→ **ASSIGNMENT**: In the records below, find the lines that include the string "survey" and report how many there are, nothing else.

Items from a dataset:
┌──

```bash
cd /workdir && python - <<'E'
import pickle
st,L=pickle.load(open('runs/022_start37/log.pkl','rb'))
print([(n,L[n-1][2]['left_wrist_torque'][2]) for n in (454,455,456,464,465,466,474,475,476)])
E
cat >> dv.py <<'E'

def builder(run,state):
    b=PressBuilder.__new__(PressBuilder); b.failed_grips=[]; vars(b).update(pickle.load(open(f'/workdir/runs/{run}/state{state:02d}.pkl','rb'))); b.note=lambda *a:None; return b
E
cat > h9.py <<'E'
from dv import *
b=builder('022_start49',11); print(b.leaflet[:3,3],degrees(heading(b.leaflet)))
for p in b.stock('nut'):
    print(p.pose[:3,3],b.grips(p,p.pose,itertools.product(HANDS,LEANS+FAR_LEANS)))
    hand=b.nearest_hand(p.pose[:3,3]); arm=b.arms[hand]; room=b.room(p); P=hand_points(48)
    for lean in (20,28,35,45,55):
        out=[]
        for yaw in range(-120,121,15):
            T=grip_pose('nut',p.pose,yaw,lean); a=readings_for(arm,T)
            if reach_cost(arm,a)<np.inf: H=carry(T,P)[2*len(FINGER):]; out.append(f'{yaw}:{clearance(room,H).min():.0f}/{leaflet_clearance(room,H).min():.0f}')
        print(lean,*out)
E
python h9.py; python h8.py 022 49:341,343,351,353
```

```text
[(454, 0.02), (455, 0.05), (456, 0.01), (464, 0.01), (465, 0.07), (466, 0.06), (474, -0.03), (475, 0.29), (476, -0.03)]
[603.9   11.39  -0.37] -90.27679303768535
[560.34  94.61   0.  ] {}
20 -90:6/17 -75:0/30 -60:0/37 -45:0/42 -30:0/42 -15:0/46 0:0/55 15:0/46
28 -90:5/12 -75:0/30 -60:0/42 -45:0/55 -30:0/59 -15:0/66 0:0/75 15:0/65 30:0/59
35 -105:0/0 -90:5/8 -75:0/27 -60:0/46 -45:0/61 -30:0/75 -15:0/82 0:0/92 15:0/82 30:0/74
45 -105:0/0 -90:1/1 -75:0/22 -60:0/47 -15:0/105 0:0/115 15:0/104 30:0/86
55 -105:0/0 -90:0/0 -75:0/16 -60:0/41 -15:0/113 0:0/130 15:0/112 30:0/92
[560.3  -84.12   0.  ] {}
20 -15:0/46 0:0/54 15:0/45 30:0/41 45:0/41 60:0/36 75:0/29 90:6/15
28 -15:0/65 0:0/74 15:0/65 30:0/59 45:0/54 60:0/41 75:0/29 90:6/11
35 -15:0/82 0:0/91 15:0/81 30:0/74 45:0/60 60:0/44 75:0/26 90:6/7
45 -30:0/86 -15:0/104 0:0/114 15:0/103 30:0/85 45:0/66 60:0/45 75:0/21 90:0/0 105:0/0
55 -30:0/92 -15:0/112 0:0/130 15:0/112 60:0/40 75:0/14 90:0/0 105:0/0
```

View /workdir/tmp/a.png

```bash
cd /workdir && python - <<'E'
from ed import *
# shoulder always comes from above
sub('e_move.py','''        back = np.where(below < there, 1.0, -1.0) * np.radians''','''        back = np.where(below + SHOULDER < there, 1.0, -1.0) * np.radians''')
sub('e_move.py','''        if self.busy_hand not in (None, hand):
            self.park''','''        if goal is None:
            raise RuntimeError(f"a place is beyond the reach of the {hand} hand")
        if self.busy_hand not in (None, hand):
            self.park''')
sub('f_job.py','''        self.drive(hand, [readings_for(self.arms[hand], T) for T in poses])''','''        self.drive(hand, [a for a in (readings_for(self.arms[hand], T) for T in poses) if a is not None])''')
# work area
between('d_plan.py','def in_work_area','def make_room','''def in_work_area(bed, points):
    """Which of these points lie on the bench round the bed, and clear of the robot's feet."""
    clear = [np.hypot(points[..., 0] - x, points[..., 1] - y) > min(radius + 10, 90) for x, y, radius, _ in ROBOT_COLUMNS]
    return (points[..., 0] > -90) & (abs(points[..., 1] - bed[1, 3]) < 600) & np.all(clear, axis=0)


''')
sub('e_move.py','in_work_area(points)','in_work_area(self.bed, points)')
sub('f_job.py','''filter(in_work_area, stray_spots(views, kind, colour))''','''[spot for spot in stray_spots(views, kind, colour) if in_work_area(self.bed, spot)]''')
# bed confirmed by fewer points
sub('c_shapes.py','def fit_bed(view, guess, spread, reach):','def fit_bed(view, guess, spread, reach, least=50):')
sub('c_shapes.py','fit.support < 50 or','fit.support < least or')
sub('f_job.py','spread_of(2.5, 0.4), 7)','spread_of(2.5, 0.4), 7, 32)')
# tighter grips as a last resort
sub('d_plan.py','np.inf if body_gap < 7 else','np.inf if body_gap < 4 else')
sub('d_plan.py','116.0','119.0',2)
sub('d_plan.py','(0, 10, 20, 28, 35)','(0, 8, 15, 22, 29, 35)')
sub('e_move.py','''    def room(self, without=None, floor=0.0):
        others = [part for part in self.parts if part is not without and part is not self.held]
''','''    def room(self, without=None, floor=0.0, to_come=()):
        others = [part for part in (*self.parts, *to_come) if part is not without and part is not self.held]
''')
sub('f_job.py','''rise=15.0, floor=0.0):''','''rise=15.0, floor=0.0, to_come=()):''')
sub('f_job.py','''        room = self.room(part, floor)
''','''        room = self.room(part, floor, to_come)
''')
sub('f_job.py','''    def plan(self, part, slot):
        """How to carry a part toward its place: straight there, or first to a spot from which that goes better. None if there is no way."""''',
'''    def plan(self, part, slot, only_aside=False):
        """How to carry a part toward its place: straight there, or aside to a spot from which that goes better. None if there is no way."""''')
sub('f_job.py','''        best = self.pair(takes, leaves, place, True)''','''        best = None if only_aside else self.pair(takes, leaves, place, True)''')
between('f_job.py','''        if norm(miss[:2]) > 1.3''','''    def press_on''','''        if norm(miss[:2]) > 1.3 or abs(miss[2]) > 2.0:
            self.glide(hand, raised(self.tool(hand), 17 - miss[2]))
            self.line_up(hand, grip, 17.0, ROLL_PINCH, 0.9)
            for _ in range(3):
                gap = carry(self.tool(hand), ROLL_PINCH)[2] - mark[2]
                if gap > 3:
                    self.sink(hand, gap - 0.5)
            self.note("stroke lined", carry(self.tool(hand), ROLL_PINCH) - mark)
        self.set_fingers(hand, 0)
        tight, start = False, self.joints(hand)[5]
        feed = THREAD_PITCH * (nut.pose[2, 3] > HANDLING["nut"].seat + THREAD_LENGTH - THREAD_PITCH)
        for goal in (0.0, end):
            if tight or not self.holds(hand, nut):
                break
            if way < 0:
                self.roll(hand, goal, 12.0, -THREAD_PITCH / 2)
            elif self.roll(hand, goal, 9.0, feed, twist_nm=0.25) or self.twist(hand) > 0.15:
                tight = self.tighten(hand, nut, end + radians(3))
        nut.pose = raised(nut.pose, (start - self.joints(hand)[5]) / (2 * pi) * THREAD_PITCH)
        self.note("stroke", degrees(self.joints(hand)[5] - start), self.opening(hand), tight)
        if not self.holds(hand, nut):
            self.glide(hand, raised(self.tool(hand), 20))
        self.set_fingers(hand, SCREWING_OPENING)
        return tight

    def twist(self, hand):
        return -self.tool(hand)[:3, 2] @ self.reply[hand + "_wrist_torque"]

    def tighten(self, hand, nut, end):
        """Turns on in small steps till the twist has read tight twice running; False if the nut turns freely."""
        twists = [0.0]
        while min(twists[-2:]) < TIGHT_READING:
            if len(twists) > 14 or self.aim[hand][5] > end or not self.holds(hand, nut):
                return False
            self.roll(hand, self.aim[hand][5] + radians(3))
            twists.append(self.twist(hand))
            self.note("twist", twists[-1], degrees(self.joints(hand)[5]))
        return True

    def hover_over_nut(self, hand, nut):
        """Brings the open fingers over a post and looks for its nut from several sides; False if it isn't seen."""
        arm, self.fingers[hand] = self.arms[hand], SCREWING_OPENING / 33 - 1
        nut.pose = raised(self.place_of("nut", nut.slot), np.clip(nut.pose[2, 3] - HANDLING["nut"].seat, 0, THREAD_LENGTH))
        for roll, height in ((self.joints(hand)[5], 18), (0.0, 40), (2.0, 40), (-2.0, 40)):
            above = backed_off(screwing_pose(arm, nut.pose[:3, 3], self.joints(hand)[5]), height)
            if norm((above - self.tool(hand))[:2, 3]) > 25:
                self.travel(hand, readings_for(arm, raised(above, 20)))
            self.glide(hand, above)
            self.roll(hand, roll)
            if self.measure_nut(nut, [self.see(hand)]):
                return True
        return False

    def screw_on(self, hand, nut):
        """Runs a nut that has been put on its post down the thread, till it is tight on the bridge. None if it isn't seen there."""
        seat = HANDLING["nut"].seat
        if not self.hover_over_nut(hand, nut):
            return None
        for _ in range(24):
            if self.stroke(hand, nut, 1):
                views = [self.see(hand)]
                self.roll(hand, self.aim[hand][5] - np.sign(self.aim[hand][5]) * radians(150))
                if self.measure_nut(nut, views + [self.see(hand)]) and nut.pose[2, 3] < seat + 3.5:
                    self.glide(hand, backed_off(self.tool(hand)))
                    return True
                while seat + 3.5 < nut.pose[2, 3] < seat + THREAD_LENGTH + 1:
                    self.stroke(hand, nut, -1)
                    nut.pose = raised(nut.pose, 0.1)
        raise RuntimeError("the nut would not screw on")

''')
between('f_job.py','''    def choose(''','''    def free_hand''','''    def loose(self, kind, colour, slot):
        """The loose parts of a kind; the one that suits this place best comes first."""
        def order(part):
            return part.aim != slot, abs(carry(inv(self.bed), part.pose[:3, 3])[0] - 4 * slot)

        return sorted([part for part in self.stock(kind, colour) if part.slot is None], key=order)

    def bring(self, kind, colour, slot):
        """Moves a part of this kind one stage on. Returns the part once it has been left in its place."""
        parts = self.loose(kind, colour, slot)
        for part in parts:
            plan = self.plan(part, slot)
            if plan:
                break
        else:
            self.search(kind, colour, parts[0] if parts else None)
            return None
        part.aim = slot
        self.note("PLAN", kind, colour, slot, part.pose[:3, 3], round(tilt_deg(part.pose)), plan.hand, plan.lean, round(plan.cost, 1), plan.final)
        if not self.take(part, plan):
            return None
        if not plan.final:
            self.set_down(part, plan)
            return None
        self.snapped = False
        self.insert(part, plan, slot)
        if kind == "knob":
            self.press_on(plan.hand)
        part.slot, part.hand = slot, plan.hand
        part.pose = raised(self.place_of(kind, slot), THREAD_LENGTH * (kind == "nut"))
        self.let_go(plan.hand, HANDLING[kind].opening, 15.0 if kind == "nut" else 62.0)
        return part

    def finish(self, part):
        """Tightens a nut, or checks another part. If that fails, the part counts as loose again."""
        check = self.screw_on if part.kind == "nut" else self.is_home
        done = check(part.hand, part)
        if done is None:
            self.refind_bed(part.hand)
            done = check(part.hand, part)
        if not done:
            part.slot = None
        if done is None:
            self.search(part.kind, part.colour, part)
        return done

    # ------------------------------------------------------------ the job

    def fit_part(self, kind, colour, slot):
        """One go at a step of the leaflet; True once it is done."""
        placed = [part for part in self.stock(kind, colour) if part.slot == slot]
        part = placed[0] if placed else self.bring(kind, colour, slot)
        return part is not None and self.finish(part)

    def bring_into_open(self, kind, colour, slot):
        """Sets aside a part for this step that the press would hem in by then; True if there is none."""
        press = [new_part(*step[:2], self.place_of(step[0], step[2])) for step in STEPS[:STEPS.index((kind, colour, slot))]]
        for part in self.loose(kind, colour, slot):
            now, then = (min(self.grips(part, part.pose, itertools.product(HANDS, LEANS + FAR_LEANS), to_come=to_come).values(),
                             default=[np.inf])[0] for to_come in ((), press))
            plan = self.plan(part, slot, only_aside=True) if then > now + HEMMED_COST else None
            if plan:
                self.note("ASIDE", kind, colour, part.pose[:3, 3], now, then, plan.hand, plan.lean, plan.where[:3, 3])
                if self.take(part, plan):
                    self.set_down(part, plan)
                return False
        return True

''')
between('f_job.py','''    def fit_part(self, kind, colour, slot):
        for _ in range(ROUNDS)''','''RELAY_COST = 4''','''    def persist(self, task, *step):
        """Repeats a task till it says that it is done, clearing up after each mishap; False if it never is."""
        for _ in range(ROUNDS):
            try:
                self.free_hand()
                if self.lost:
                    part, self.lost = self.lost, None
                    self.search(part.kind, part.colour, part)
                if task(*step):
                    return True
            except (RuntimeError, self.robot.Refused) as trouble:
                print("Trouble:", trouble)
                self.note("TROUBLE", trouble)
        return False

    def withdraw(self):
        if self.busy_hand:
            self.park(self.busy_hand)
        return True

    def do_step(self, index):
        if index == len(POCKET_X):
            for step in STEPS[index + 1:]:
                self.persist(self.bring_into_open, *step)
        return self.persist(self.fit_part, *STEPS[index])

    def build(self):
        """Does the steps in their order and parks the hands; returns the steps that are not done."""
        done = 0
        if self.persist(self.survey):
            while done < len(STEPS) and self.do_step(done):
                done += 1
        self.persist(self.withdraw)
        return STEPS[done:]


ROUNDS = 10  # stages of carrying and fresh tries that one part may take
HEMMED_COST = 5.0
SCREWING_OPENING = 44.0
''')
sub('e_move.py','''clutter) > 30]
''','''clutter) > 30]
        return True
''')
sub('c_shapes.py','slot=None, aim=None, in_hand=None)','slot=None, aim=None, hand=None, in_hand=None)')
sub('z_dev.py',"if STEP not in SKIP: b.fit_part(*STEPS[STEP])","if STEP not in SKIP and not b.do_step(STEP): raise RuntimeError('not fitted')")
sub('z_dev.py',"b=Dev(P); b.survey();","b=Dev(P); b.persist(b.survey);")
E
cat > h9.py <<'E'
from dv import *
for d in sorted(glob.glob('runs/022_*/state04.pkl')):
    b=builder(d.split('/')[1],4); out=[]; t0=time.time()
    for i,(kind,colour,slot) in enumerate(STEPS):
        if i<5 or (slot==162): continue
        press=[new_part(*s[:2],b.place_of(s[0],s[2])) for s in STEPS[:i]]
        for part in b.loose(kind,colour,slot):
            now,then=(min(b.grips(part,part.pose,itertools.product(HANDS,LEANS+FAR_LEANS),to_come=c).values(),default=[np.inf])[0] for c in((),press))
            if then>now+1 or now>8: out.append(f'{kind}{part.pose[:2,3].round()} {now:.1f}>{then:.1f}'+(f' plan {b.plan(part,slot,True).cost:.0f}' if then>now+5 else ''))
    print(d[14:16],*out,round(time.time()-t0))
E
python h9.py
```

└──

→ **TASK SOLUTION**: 2